Party membership is “a major recruiting channel, and, in the past, many would join for professional career advancement, not because of ideology – the ideology doesn’t have very much meaning to young people in China these days. They join the party largely for personal advantage”, he said.
Uncertainty remains
Details of the deal struck in London by the US delegation, which also included Treasury Secretary Scott Bessent and US Trade Representative Jamieson Greer, and the Chinese side led by Vice Premier He Lifeng, have not yet been released.
The deal is still subject to final approval by Chinese President Xi Jinping and the US President, Trump wrote on his Truth Social platform.
The apparent “reversal” in US policy on students comes in return, among other things, for rare earth mineral imports from China, which China has restricted.
These are considered vital for the US automobile, semiconductor, and smartphone manufacturing sectors.
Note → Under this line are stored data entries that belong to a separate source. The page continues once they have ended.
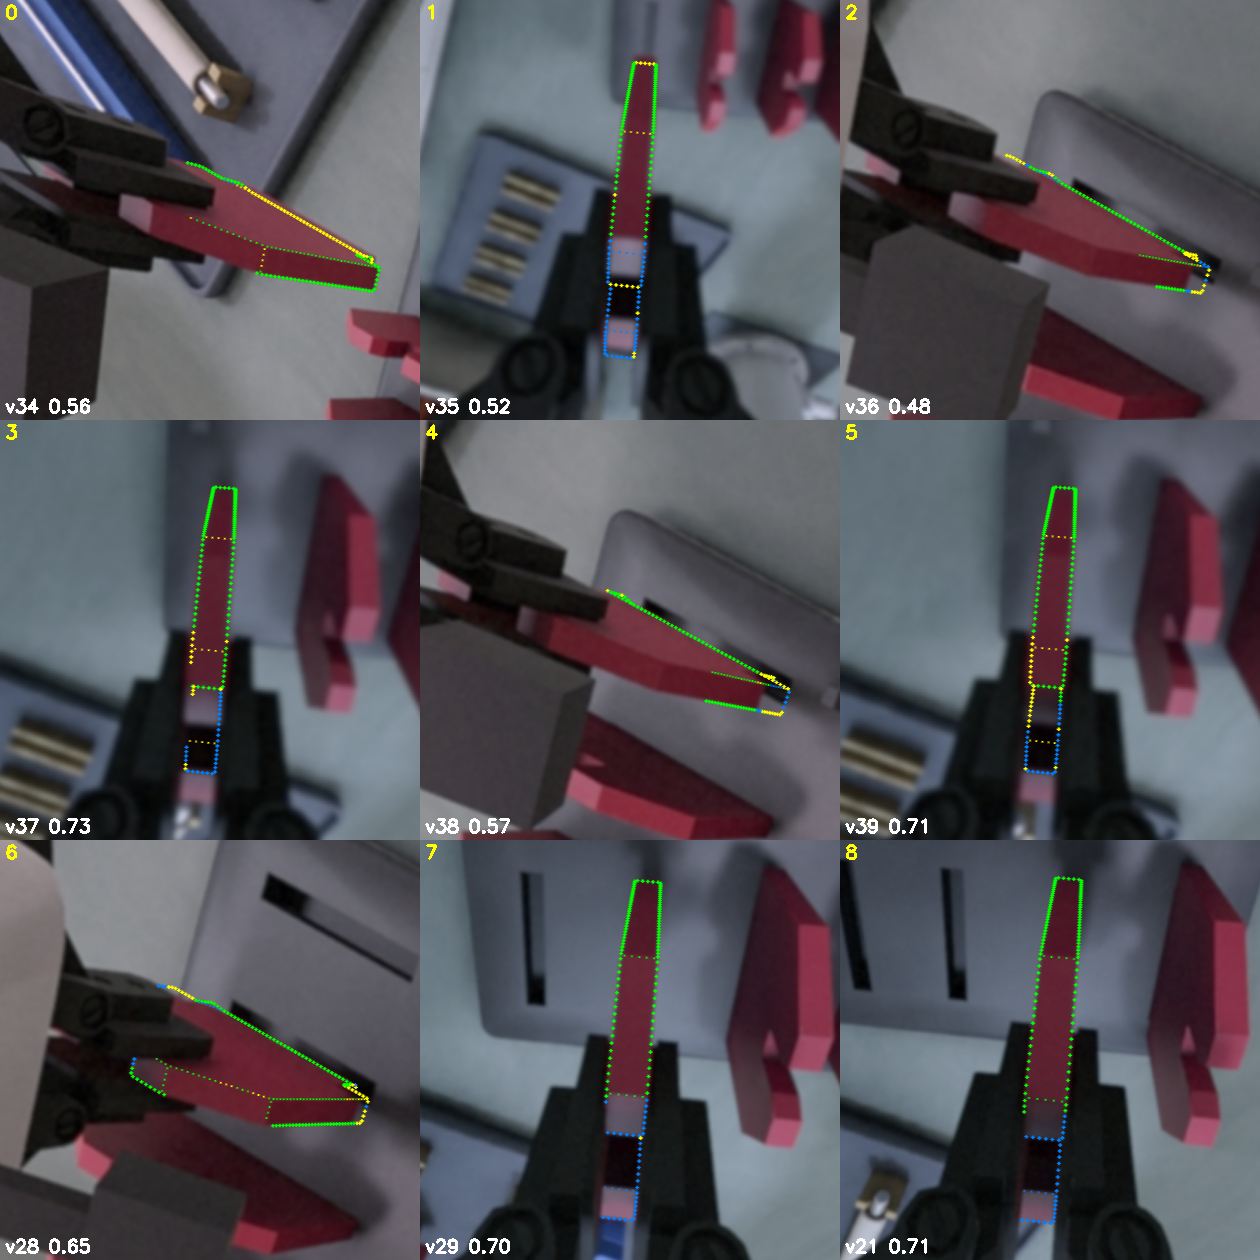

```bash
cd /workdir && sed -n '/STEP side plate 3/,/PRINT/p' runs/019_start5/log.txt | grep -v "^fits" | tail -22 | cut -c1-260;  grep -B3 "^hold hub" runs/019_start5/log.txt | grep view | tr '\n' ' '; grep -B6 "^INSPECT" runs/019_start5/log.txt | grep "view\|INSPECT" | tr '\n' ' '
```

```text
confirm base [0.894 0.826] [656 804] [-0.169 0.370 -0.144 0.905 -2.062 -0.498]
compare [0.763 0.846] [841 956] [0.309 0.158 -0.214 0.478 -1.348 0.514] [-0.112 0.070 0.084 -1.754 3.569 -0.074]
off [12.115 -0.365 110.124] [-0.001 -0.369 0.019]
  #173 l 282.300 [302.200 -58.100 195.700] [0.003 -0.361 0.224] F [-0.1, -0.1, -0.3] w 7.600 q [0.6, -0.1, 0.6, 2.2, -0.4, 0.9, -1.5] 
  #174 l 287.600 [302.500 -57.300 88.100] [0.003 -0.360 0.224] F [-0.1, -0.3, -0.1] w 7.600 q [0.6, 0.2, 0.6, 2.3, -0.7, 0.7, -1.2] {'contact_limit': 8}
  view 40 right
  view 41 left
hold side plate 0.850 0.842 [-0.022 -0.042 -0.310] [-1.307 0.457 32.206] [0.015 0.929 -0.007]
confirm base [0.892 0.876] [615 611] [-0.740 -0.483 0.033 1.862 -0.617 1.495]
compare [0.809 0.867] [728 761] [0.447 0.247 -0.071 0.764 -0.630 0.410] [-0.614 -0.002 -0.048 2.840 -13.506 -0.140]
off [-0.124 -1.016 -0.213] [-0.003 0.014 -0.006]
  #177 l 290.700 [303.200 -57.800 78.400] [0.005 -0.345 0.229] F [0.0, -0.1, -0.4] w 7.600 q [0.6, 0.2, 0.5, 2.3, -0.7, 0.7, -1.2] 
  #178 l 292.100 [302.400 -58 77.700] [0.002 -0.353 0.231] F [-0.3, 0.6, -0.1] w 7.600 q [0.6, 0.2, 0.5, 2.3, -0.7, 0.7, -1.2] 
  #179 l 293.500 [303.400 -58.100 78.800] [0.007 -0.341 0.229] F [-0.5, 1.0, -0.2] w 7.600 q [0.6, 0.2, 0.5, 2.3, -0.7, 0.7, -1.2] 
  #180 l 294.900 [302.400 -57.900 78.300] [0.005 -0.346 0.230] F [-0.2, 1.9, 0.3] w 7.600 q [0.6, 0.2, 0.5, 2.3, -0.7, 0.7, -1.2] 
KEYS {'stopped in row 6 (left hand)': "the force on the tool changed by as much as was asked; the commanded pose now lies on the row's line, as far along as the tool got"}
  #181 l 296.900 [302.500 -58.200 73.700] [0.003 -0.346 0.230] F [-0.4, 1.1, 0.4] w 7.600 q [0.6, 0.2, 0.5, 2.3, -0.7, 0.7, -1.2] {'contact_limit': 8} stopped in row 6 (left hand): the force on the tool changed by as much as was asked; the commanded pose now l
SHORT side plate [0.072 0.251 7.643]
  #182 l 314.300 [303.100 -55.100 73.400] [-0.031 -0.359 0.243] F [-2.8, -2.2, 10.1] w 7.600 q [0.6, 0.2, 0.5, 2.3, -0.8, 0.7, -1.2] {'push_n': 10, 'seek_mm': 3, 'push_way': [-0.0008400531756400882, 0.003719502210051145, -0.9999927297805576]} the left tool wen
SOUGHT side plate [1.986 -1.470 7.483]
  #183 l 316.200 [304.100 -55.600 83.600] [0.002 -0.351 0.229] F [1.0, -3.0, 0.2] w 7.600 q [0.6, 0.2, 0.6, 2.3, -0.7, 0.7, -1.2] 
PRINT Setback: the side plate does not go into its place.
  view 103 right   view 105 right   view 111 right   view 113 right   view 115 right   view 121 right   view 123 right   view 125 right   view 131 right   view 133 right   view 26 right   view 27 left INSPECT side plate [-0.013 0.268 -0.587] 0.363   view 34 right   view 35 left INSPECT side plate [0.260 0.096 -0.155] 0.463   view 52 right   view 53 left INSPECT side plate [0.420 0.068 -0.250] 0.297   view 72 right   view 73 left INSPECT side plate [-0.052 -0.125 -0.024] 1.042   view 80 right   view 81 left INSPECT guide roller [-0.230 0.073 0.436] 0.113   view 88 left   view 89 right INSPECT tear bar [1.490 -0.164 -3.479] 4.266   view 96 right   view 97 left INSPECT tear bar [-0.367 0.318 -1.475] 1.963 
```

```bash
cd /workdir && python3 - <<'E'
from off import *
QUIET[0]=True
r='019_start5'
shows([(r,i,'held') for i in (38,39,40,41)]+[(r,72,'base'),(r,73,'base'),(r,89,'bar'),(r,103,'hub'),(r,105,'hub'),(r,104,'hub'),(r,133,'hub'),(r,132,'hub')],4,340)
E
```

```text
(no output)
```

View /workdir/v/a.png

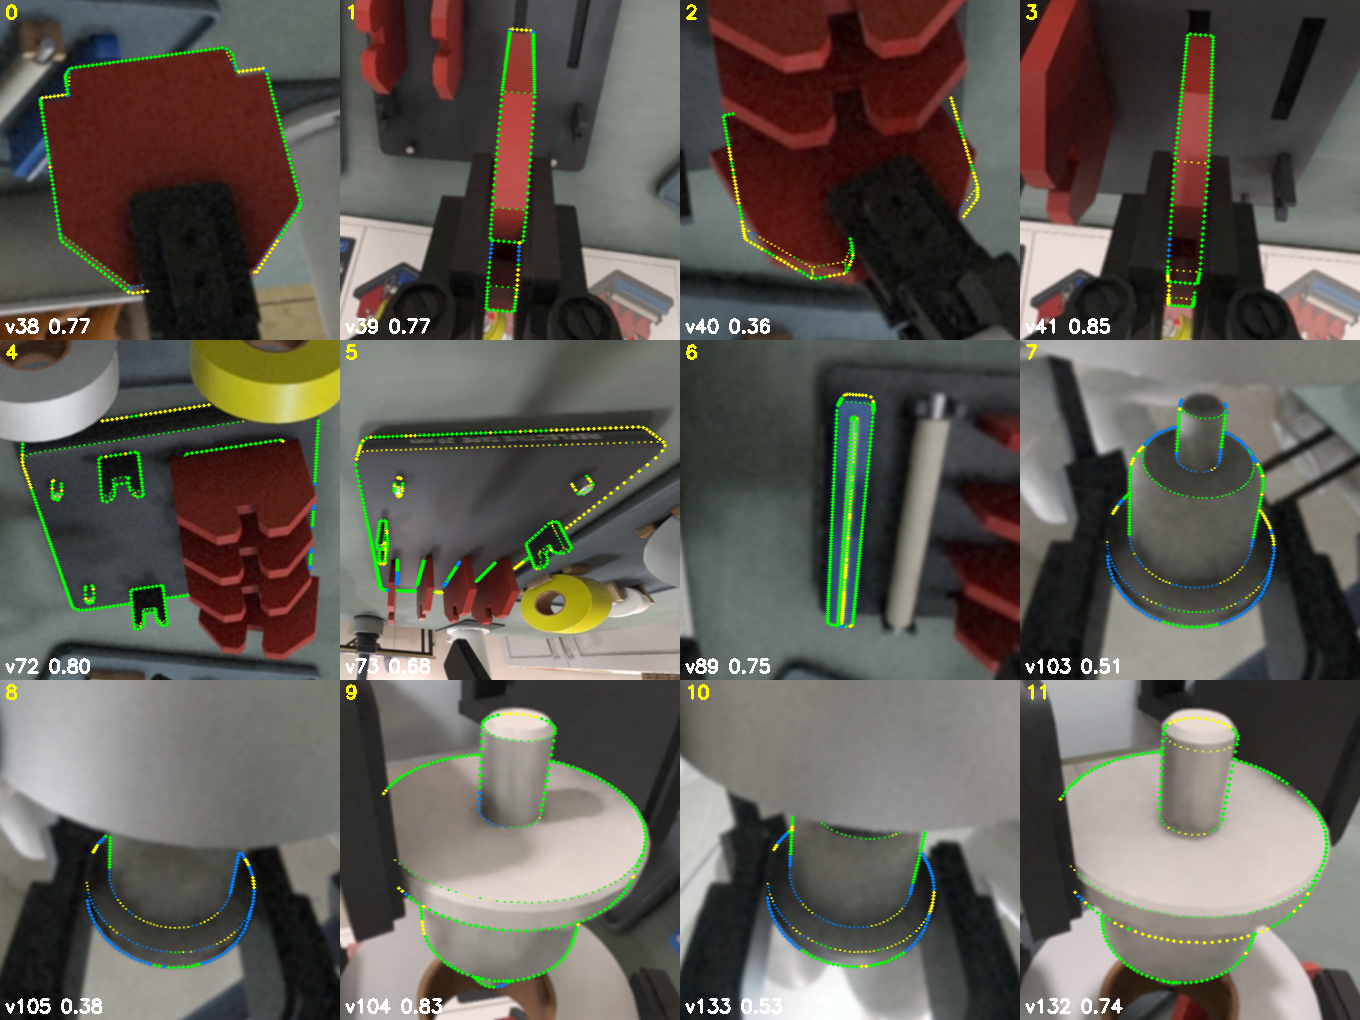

China produces 60% of the world’s rare earth minerals and processes nearly 90% of them.
However, the US Wall Street Journal on Thursday 12 June reported a six-month limit on Chinese rare earth licences granted to US firms, giving Beijing leverage if trade tensions flare up again, it said.
Continued uncertainty and insecurity for Chinese students will not end with this deal, according to Wu, who noted that many Chinese students who had been planning to study in the US have already decided to go elsewhere, including regional destinations such as Singapore and Hong Kong.
On Tuesday, 10 June, State Department spokesperson Tammy Bruce suggested US embassies and consulates would soon resume interviews for international student visas and said people should start watching for interview spots to open.
“People should watch for those spaces to be open and should continue to apply. This is not going to be a lengthy or an ongoing dynamic. It was meant for a specific, almost an administrative, adjustment,” she noted.
She said the interview pause was to ensure embassies and consulates knew what to expect in terms of additional vetting. “And that process, we were told, would be rapid,” Bruce said.